The previous year, in 2020, we took the lead in engaging 24 youths who were trained in reviewing policy and in conducting Focus Group Discussions (FGDs) with other youths of Bhutan.  The 24 youths further went on to launch 4 successful social media advocacy campaigns later that summer, when the pandemic forced the country into a lockdown. YI 2021 build-up on the achievements of the previous year and serves as a precursor to the launch of the revised National Youth Policy that is currently undergoing policy screening tests. The members engaged with key decision-makers and service providers to make services more inclusive, accessible and youth-friendly while also lobbying for sustained participation of youth at all levels on issues that concerned them.  The intended objective is to prime the minds of decision-makers so that they become receptive to the revised policy as well as the necessary action steps that need to be implemented for change to be effective and sustainable. In doing so, young people also developed more ownership of their issues and advocated for change with a sense of purpose and agency.  
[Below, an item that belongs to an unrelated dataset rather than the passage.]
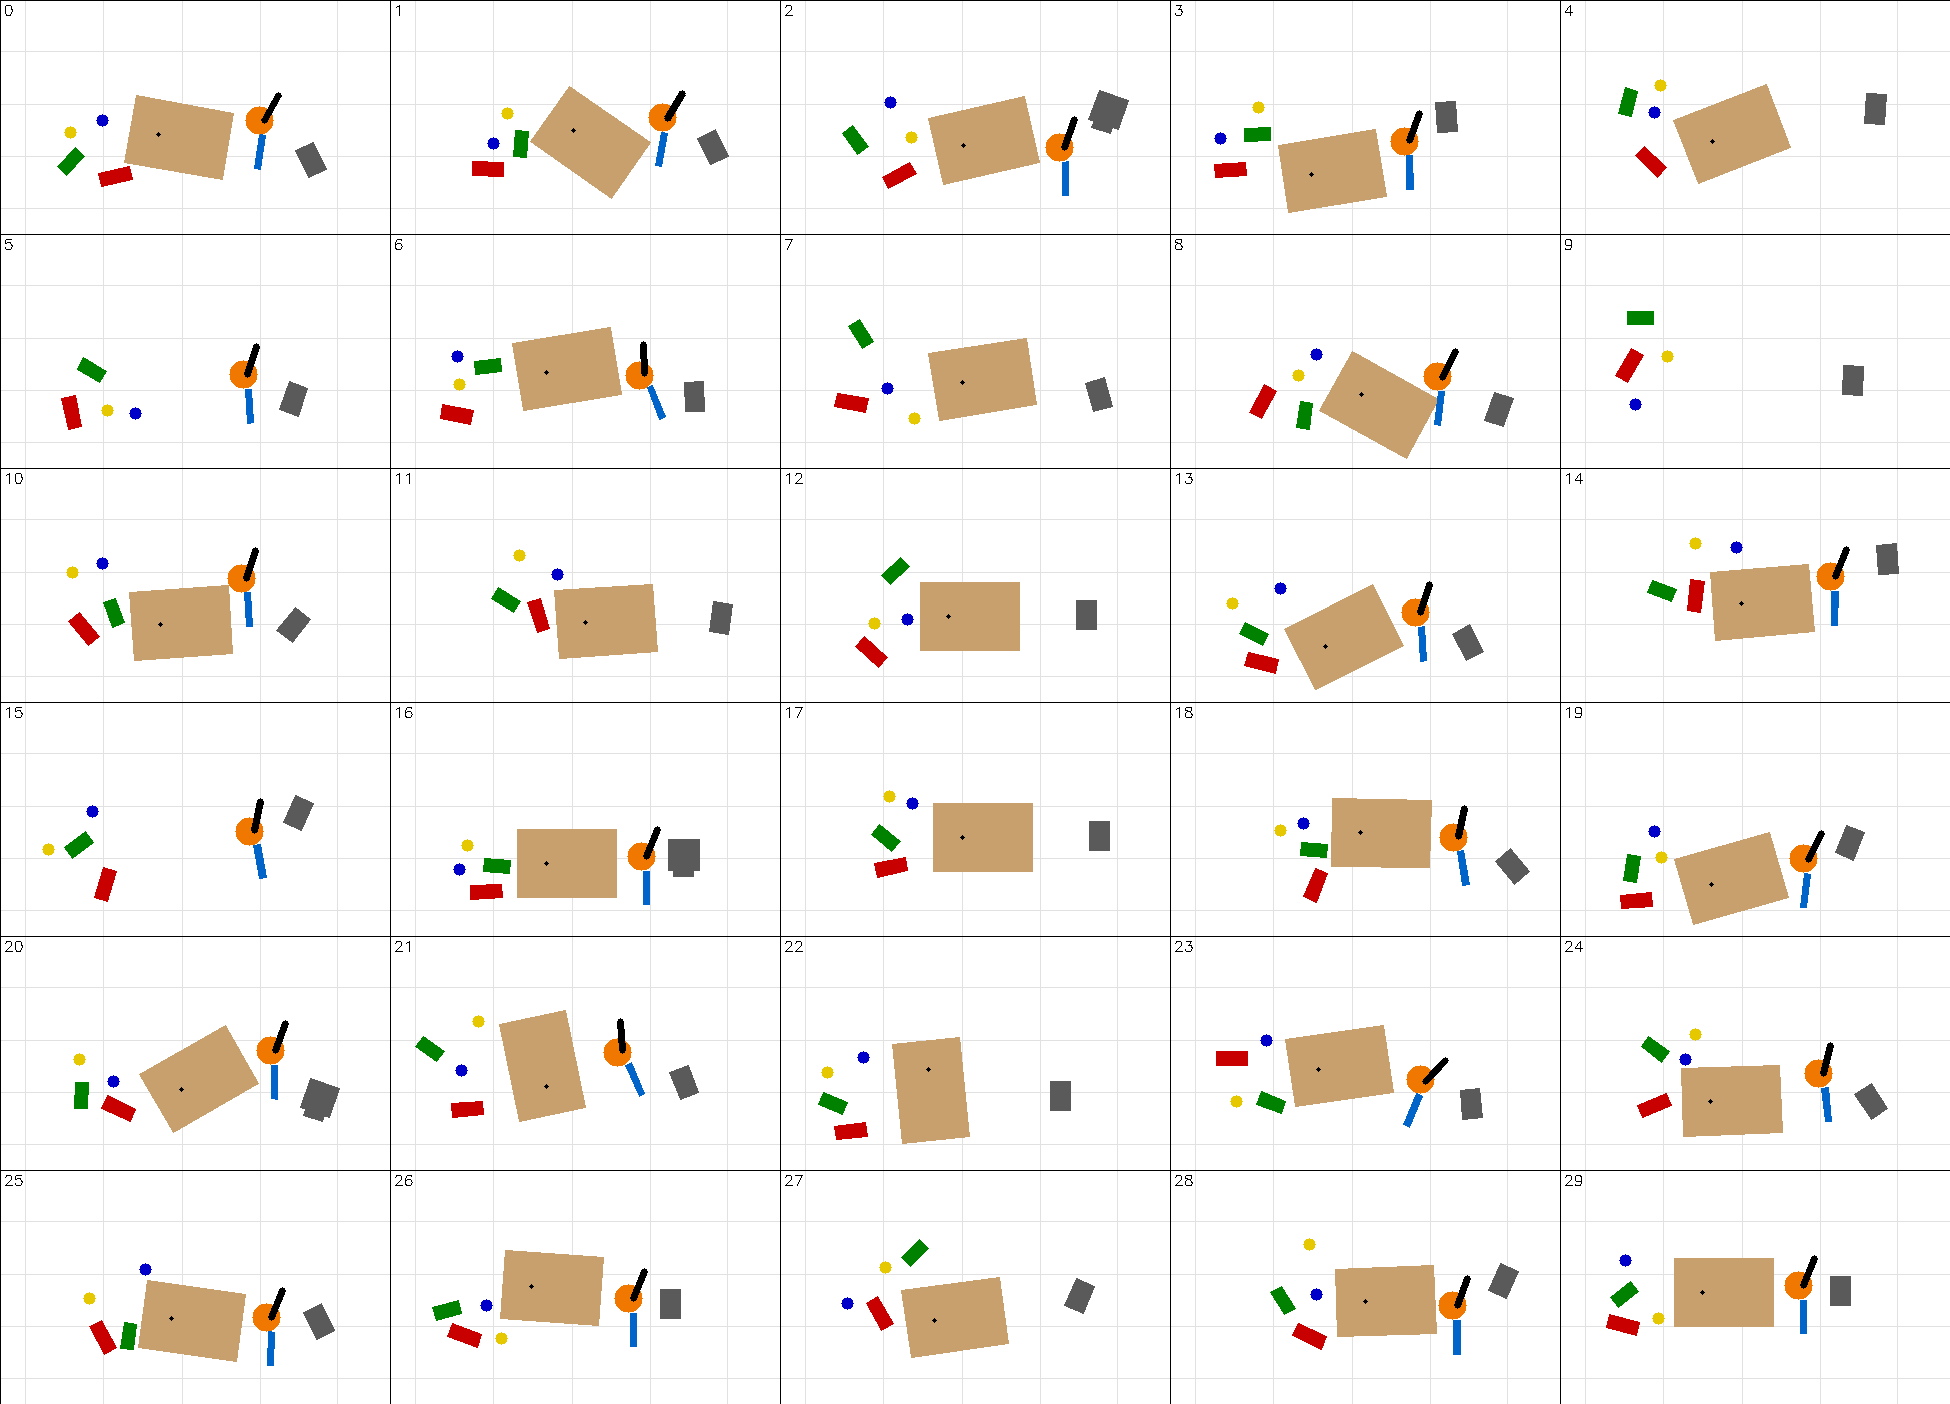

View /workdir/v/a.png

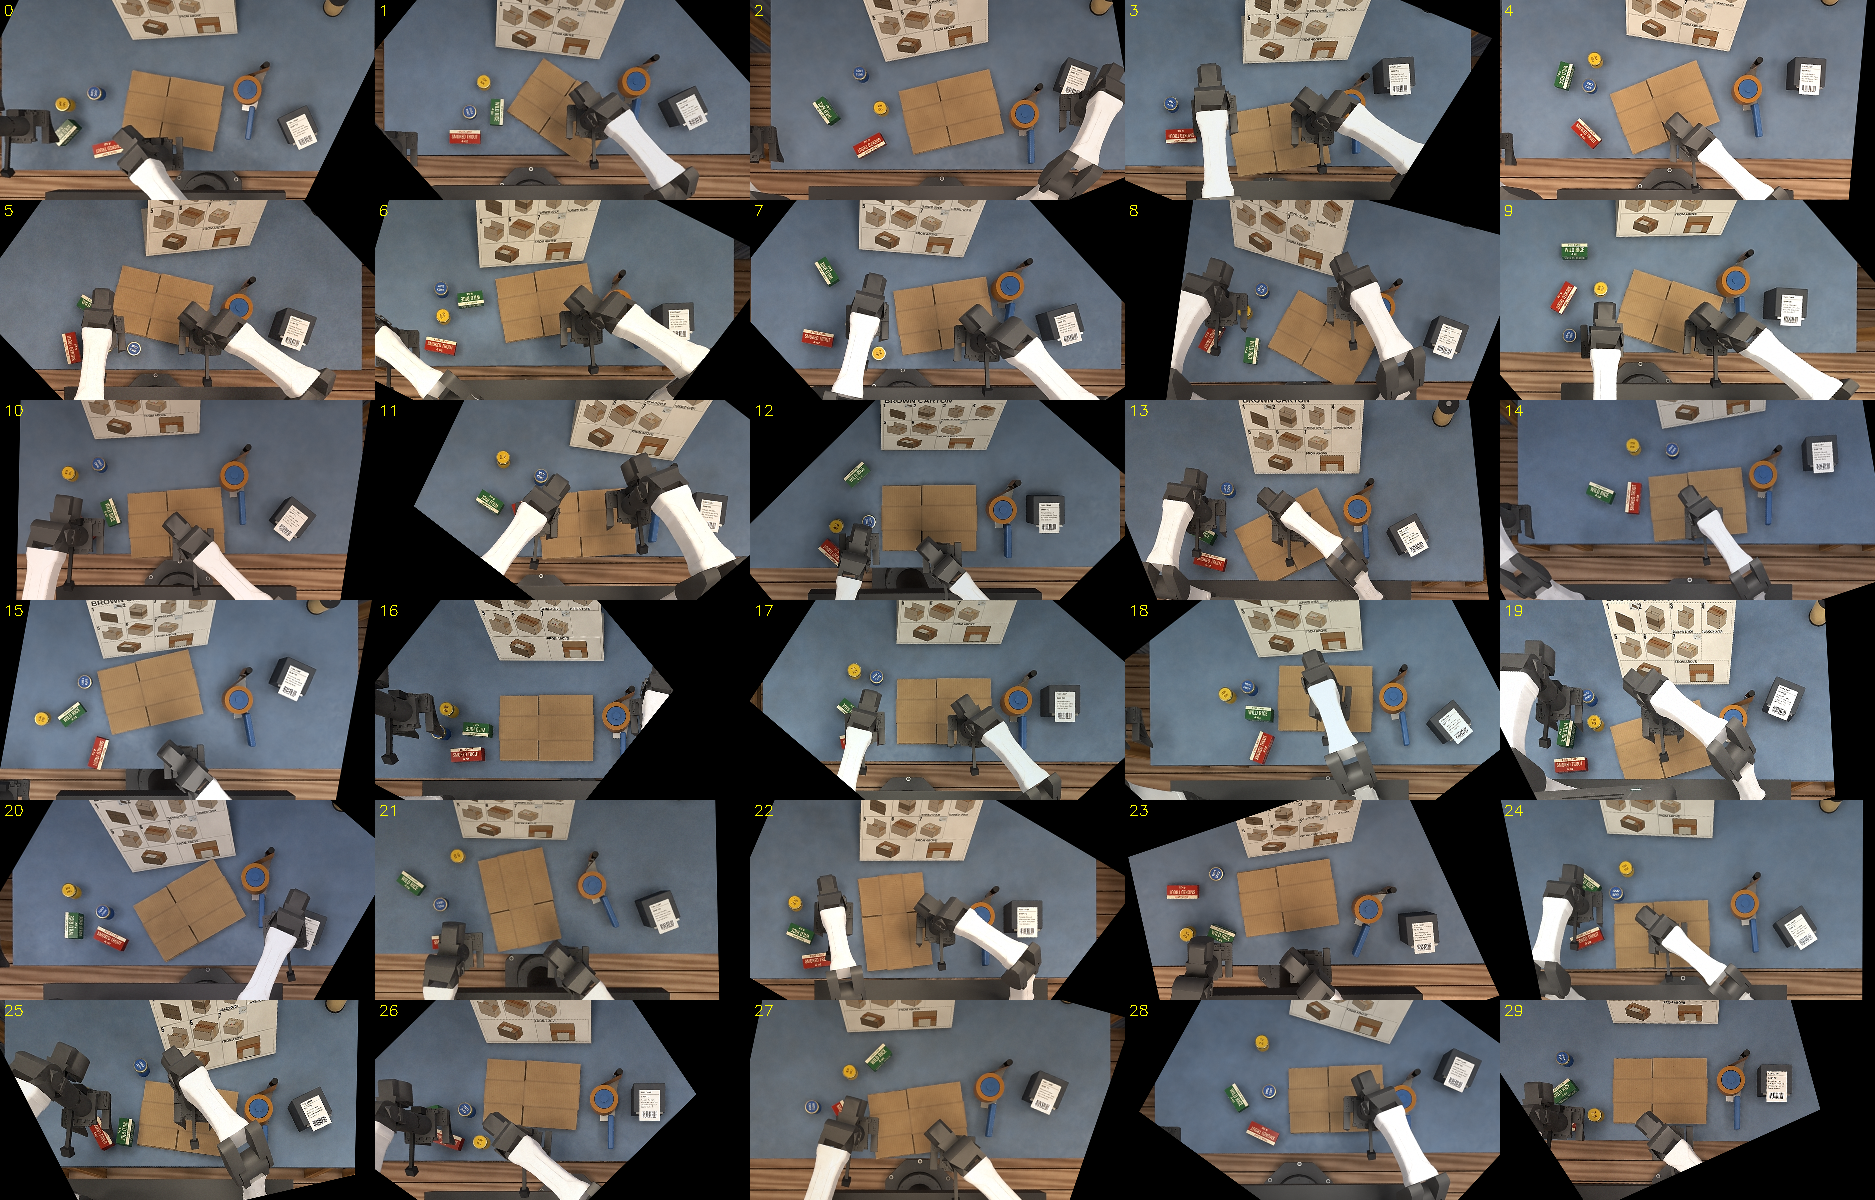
In order to help youths see the connection between last year’s efforts and this year’s objectives, the camp began with a viewing of the National Youth Policy (NYP) review process documentary; that way, this year’s efforts to raise awareness on the issues that were raised last year, as well the issues that they identify on their own further build on the momentum gathered thus far. To solidify this connection, youths who had led the NYP review were also invited for a meet and greet session where the current members could ask pertinent questions to learn more about what has been done and what still needs to be done. 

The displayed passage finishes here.